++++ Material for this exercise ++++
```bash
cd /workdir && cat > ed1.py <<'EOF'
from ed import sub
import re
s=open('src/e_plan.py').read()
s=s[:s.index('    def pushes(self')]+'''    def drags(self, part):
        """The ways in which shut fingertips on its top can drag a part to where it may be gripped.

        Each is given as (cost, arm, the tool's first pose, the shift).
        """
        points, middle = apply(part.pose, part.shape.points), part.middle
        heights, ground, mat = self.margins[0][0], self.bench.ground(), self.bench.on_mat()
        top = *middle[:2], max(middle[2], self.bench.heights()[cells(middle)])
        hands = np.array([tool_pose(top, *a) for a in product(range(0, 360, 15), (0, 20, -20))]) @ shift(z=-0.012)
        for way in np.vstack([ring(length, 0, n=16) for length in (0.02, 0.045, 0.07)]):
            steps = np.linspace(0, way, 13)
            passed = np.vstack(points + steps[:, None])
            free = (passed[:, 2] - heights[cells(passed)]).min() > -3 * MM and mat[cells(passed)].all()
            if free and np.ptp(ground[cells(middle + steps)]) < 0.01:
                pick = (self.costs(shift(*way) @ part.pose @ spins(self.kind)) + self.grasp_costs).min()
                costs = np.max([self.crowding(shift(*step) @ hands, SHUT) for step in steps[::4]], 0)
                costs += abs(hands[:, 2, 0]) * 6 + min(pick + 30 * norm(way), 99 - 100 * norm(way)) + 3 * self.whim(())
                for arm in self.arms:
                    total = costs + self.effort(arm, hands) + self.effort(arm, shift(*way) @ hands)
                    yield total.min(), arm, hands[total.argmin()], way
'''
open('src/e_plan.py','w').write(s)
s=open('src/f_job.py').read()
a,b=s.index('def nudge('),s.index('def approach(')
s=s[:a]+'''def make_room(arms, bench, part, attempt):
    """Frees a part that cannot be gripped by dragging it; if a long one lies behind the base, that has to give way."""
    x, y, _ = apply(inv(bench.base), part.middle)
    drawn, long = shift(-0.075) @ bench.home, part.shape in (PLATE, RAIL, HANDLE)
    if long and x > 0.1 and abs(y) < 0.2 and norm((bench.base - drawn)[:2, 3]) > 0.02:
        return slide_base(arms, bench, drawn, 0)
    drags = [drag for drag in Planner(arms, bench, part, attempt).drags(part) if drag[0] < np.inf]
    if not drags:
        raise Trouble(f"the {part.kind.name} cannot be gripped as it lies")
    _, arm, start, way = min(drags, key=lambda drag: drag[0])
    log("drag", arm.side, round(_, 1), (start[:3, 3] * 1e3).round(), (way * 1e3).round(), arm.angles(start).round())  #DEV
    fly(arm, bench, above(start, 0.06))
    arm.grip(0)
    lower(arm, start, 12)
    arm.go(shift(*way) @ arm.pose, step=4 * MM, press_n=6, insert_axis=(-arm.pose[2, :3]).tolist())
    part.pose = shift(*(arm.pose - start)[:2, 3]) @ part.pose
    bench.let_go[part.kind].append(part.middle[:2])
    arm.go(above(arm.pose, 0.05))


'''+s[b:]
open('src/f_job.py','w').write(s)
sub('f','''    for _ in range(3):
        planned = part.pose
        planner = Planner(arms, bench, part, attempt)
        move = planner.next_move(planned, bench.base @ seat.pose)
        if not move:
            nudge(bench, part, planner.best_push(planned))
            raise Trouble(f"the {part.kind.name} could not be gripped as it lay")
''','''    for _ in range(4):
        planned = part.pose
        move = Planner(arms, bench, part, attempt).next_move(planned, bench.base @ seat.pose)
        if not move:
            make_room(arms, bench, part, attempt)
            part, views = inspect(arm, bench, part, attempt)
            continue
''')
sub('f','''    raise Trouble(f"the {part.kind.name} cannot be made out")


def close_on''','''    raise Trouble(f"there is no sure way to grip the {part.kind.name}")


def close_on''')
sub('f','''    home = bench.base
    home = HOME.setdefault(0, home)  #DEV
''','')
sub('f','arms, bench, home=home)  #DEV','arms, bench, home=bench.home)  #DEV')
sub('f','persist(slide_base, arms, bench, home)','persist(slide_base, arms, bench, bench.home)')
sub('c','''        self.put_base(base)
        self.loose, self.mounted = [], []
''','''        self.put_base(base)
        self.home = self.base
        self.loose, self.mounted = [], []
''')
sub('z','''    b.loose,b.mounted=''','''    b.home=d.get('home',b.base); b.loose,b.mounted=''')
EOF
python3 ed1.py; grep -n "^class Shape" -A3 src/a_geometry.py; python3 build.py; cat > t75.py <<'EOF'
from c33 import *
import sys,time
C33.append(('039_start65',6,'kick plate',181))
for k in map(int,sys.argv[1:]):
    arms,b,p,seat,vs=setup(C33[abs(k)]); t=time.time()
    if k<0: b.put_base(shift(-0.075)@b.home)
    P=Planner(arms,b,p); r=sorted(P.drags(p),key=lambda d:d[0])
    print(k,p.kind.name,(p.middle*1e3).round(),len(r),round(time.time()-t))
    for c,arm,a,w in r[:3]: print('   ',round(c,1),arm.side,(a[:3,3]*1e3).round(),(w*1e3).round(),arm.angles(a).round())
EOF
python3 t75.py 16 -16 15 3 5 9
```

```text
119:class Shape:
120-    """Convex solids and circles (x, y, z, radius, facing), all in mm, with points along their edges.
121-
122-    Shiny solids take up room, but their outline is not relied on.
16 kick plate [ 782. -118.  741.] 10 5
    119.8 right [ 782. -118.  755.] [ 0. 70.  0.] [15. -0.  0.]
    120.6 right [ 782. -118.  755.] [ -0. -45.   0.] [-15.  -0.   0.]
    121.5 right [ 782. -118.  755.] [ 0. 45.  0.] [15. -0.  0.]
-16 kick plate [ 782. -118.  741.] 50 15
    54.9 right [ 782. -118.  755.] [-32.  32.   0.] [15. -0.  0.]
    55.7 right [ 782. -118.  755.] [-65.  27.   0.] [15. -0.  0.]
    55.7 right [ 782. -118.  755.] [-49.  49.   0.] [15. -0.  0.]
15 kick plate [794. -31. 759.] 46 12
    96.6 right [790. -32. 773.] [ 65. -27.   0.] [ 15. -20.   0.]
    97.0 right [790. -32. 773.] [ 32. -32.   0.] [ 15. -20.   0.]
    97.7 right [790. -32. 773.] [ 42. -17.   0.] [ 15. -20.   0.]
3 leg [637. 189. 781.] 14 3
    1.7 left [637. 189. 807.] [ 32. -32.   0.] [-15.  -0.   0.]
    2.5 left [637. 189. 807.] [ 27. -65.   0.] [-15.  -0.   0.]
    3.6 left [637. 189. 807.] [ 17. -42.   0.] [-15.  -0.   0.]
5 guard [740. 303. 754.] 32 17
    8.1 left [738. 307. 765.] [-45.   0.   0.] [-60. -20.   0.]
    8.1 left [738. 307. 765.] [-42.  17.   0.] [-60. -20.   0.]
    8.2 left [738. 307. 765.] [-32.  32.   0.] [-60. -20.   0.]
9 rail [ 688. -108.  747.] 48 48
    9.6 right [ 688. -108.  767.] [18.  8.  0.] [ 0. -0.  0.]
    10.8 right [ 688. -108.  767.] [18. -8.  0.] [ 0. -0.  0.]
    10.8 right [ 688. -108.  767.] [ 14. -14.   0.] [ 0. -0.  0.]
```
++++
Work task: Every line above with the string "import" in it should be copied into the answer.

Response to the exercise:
from ed import sub
import re
from c33 import *
import sys,time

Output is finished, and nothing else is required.